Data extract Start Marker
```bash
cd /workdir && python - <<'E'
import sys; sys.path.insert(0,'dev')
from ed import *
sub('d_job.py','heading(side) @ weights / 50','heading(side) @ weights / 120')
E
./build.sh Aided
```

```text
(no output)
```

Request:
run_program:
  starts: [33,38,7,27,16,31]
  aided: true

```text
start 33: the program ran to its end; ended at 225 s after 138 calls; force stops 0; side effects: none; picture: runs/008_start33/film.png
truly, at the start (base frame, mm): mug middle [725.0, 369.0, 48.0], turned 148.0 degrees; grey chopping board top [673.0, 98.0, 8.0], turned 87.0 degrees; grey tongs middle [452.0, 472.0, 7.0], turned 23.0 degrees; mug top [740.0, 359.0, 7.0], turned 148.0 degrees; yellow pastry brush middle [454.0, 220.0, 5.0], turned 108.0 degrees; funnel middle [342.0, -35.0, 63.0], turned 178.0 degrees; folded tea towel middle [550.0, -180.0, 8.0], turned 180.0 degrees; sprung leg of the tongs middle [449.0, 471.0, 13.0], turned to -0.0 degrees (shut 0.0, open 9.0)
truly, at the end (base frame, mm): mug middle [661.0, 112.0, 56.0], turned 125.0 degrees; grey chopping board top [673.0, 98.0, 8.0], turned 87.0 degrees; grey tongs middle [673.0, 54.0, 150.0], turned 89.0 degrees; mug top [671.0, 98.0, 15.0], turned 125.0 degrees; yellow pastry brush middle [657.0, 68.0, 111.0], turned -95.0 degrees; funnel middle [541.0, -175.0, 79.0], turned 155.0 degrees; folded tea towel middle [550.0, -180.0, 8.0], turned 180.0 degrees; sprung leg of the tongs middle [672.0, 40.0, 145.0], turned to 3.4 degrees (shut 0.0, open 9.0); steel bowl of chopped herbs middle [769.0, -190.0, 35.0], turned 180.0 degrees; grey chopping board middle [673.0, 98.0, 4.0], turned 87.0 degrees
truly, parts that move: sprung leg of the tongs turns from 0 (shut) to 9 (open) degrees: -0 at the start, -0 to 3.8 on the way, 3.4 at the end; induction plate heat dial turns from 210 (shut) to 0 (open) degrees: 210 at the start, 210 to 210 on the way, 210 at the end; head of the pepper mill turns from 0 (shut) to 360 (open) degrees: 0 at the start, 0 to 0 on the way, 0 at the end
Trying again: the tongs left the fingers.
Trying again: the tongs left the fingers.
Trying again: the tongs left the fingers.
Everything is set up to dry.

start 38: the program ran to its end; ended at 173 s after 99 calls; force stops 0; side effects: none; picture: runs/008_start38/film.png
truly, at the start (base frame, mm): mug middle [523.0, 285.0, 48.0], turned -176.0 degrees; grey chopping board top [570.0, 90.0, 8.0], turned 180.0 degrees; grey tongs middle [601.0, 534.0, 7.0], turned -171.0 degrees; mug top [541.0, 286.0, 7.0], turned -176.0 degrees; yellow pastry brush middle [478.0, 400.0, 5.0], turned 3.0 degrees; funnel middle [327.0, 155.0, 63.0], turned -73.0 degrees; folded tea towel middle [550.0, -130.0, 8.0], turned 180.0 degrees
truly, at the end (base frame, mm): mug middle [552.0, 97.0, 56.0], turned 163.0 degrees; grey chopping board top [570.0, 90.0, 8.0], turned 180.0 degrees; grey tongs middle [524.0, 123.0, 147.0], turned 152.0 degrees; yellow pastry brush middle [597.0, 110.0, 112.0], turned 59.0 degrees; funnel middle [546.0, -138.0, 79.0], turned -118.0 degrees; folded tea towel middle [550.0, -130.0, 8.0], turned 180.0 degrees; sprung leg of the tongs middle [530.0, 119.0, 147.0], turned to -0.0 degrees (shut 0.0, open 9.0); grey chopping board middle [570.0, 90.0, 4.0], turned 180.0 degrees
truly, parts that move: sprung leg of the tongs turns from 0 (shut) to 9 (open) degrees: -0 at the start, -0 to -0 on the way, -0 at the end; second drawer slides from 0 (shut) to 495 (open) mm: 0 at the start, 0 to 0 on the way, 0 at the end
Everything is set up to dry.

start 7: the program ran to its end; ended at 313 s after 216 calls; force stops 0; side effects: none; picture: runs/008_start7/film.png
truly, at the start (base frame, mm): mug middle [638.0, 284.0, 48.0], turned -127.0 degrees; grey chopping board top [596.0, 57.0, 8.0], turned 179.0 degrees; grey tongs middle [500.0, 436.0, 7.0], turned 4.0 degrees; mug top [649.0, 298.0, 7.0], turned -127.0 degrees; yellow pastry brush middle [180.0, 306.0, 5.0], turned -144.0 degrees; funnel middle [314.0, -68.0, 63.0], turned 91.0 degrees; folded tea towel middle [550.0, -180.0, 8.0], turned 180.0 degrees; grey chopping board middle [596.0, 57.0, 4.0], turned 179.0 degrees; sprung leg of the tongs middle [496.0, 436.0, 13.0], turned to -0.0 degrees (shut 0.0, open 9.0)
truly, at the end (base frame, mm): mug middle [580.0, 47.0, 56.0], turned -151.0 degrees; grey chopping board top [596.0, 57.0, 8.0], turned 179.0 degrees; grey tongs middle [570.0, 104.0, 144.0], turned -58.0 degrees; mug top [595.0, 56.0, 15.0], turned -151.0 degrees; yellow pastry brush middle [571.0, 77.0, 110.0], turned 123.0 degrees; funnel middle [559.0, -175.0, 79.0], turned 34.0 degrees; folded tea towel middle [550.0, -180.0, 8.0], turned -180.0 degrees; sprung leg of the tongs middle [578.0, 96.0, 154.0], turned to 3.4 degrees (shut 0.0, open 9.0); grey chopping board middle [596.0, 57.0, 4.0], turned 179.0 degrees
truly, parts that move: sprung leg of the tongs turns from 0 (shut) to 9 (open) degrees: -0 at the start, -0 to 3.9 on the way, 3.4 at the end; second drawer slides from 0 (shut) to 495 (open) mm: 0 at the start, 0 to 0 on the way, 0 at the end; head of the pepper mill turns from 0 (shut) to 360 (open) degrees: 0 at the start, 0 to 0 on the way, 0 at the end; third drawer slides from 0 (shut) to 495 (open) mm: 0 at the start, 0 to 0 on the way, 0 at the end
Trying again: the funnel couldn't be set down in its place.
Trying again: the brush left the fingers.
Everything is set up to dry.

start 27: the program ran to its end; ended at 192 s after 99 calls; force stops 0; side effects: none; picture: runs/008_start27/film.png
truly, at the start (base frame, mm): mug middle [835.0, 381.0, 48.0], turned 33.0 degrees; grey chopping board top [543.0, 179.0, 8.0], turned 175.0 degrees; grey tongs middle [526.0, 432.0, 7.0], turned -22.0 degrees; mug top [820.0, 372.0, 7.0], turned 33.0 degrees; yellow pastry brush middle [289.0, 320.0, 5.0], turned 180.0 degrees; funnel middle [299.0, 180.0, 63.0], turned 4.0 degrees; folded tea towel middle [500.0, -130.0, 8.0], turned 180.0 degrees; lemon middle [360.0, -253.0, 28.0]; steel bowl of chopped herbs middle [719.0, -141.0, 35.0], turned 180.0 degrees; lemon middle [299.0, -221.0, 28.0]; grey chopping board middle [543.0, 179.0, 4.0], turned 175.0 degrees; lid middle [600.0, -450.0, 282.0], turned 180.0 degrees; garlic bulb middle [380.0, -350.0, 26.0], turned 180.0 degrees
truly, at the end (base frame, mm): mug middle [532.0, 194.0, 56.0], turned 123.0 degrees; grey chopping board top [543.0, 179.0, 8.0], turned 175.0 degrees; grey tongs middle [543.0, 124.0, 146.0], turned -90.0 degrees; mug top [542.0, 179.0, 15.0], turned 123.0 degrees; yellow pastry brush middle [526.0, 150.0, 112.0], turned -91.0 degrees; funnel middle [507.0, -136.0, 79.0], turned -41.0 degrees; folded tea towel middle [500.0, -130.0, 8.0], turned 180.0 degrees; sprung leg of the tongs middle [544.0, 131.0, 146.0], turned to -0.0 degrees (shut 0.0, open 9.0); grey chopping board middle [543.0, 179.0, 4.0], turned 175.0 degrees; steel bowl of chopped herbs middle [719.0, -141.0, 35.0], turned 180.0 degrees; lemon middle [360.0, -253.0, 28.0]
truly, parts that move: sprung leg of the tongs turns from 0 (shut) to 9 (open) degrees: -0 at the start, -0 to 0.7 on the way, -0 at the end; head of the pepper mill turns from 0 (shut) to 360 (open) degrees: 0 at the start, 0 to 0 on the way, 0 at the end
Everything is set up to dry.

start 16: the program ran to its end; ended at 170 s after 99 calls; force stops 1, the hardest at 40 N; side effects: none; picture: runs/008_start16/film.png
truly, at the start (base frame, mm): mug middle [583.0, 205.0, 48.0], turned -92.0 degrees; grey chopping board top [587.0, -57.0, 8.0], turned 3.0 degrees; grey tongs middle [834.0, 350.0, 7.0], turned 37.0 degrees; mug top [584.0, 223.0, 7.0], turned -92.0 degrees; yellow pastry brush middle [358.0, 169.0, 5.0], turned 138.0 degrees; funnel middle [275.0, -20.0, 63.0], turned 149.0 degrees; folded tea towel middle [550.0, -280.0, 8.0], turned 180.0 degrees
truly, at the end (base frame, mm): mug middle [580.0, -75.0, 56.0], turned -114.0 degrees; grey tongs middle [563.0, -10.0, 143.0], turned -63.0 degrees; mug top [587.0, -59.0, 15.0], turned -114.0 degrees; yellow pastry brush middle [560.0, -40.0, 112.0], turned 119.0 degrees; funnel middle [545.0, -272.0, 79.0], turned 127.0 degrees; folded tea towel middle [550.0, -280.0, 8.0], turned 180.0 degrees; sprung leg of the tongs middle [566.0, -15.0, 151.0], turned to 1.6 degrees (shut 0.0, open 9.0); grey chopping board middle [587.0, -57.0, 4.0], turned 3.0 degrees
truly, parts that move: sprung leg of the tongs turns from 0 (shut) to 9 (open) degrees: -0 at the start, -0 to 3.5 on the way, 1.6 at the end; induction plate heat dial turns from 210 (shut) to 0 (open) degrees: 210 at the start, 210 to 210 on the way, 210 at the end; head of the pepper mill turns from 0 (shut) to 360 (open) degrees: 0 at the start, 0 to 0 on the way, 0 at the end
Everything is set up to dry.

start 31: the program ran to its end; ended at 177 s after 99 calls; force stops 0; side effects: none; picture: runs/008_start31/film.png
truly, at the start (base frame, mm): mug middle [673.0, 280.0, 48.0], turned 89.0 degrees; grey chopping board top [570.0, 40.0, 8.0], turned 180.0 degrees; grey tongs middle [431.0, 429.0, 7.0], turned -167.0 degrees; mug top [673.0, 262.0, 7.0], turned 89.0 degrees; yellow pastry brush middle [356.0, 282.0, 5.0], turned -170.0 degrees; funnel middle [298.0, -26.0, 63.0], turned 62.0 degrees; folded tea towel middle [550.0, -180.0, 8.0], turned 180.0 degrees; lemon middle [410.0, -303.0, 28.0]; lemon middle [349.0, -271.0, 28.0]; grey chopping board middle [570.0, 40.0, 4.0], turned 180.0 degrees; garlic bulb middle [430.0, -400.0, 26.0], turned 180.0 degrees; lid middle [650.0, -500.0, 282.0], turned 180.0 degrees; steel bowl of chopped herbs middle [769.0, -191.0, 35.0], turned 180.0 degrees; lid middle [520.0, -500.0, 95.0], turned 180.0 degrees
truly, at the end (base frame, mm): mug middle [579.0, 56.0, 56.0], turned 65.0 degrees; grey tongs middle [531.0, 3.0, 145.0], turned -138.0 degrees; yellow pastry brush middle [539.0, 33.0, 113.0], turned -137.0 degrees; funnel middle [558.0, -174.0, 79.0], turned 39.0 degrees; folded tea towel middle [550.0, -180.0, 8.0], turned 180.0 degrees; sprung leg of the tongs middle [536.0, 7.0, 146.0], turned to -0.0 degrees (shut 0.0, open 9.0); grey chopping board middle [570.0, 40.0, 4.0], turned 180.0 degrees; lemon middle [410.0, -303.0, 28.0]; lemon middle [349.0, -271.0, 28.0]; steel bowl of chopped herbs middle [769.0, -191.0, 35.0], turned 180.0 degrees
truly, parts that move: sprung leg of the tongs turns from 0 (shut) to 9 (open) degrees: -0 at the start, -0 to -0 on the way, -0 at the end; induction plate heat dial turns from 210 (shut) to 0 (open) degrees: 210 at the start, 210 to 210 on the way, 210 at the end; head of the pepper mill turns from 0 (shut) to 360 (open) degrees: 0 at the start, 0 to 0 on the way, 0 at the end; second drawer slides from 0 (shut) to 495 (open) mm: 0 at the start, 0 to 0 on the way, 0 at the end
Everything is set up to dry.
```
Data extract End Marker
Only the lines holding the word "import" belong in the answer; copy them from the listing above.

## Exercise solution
import sys; sys.path.insert(0,'dev')
from ed import *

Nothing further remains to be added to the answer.